This article was published:

Charles James Melrose (1913-1936), by unknown photographer, 1935

Charles James Melrose (1913-1936), by unknown photographer, 1935

State Library of South Australia, SLSA: B 12725 [detail]

Charles James (Jimmy) Melrose (1913-1936), aviator, was born on 13 September 1913 at Burnside, Adelaide, only child of James Melrose (d.1922), pastoralist, and his second wife Hilda Westley, née Billing. While still at the Collegiate School of St Peter he joined the South Australian Yacht Squadron and took lessons with the (Royal) Aero Club of South Australia at Parafield, gaining his pilot's licence at 19. His widowed mother was his first passenger; he was influenced by her enthusiasm and by his English aviator uncle, Noel Pemberton Billing. Sir John Melrose was another uncle.

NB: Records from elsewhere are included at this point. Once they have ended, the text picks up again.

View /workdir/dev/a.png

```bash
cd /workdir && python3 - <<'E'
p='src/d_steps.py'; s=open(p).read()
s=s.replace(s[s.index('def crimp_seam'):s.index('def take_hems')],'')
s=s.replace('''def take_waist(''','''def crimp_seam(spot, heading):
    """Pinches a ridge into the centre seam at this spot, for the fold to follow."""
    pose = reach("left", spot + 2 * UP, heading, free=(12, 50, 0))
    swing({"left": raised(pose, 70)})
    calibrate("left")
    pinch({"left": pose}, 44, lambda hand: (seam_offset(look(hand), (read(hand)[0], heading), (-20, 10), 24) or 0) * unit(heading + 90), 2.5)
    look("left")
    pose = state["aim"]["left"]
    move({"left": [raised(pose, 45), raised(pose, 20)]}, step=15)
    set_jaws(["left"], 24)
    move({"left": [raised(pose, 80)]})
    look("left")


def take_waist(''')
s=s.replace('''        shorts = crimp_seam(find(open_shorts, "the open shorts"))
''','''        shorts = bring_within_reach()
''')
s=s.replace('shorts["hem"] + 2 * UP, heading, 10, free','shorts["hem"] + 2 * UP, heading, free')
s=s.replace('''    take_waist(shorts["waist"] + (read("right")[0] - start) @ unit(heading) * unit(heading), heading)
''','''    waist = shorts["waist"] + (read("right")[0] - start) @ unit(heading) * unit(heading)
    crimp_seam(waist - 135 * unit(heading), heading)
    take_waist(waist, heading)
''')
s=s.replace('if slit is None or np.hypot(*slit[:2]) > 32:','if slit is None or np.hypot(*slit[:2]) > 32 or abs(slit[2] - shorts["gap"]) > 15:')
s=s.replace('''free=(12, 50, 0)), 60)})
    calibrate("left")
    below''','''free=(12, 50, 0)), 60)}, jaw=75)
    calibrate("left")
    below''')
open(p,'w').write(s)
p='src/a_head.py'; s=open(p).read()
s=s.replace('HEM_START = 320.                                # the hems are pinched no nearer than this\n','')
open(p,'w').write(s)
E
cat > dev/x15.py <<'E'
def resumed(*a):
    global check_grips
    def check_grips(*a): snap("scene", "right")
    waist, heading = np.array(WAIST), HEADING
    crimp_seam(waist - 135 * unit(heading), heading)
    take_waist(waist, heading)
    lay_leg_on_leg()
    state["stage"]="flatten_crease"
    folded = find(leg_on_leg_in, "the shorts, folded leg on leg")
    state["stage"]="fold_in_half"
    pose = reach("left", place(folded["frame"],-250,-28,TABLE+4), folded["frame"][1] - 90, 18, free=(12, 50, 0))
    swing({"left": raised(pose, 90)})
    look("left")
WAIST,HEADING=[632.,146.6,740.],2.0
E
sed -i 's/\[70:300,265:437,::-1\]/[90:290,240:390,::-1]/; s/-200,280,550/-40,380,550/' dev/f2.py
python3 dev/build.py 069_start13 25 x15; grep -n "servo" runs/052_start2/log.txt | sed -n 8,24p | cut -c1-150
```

Jimmy purchased a DH Puss Moth fitted with a powerful 120 horsepower (89 kW) Gipsy Major engine. He named the plane 'My Hildergarde' and in August 1934 flew 8000 miles (12,875 km) solo around Australia, reducing the previous record by almost two days, to 5 days, 10 hours, 57 minutes. A skilful and courageous natural flyer, Melrose was tall, flaxen haired and blue eyed; while conforming to the popular ideal of a hero, he avoided lionization. He exercised seriously, swimming at Glenelg where he and his mother lived; he kept early hours, neither smoked nor drank alcohol and ate 'Oslo' lunches.

On his twenty-first birthday he left Parafield in the Puss Moth for England, reaching Croydon in a record 8 days, 9 hours. At Mildenhall he joined the Melbourne Centenary Air Race as the youngest entrant and, in spite of an emergency landing at Darwin, came third in the handicap and was the only solo flyer to finish. Awarded second prize of £500, he established a monoplane fund for the Aero Club of South Australia. In October 1934 he set a South Australian altitude record over Gulf St Vincent; two months later he made the first non-stop Adelaide-Tasmania flight, followed by a record time from Launceston to Sydney.

In January 1935 Melrose studied navigation and blind flying in England at the Air Service Training Centre, Hambling; returning to Australia in a new Percival Gull, he joined in the unsuccessful search for Sir Charles Kingsford Smith. His first accident involved a forced landing at Penrose, New South Wales. On recovering from injuries he went to England, bought a five-seater Heston Phoenix monoplane, and in April 1936 used it on a goodwill flight home to publicize South Australia's centenary; a crowd of 8000 greeted him at Parafield. Later he started air taxi work, once flying the premier to a country meeting.

On 5 July 1936 Jimmy began a charter flight from Melbourne to Darwin. Over South Melton, Victoria, in turbulent conditions with low visibility his Heston Phoenix broke up, killing both pilot and passenger, A. G. Campbell, D.S.O. The cause of the accident was established as structural failure. Australians joined Prime Minister Joseph Lyons, in mourning their 'chivalrous young knight of the air'. Funeral services were held simultaneously in Melbourne's and Adelaide's Anglican cathedrals. Schoolchildren lined the route from St Paul's to Springvale necropolis, as planes circled overhead. In Adelaide both Houses of parliament suspended their sittings and St Peter's Cathedral was packed, mainly with women, who had idolized Jimmy. Three Royal Aero Club Moths flew over as the service ended.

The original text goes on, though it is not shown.